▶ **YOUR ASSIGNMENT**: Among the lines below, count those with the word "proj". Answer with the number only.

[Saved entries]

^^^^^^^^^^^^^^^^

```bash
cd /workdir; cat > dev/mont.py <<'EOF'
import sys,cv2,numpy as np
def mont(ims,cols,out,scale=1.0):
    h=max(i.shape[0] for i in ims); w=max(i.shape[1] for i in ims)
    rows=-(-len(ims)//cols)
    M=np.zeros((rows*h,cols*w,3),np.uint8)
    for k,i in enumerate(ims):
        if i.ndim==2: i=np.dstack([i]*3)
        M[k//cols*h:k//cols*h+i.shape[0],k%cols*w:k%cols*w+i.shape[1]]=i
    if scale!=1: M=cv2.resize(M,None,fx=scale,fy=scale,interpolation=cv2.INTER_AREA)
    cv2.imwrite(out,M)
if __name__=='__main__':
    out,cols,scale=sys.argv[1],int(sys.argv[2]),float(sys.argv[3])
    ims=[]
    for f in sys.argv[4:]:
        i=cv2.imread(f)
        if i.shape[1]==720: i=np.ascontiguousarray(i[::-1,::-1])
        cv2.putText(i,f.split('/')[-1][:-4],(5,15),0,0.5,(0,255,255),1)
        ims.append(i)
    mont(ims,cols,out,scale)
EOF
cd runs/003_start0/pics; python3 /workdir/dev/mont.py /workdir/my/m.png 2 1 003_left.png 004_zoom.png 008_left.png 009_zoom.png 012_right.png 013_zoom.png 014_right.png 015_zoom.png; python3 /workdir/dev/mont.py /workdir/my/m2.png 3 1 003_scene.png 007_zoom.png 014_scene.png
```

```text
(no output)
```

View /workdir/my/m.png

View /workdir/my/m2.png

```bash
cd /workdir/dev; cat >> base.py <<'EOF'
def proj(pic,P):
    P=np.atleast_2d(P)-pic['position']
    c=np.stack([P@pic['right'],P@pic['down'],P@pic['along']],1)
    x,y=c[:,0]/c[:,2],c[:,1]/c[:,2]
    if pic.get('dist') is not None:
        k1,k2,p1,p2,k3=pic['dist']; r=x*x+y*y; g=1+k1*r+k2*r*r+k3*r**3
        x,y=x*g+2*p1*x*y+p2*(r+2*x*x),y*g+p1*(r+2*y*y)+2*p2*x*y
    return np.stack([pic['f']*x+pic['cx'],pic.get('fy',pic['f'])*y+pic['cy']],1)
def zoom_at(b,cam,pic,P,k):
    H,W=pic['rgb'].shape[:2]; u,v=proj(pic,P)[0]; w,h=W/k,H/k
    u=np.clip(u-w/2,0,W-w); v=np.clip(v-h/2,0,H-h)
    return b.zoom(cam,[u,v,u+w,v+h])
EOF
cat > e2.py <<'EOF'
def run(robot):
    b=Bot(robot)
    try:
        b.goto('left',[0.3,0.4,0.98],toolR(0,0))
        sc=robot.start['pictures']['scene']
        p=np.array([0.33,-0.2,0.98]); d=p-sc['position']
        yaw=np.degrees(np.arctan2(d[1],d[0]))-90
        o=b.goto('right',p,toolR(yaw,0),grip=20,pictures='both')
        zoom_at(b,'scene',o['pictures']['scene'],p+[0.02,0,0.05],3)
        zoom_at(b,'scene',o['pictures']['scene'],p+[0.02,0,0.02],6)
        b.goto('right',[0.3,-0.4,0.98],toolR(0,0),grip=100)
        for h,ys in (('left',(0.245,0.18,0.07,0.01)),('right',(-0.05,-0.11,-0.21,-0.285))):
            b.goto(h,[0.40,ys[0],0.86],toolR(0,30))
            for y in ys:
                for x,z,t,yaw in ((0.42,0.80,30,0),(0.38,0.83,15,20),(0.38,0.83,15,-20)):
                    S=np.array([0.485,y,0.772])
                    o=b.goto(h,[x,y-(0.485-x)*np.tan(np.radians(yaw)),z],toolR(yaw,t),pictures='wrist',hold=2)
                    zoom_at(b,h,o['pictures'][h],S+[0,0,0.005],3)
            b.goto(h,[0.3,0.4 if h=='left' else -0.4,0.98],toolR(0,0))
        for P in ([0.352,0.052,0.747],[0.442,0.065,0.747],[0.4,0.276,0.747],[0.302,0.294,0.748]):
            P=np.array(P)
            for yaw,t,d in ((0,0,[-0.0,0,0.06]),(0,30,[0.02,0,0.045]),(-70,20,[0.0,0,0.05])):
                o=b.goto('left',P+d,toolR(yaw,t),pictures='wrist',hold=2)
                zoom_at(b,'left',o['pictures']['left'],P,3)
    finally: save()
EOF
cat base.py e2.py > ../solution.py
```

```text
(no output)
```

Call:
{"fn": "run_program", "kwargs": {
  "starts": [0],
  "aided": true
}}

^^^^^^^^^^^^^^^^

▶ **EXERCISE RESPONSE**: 2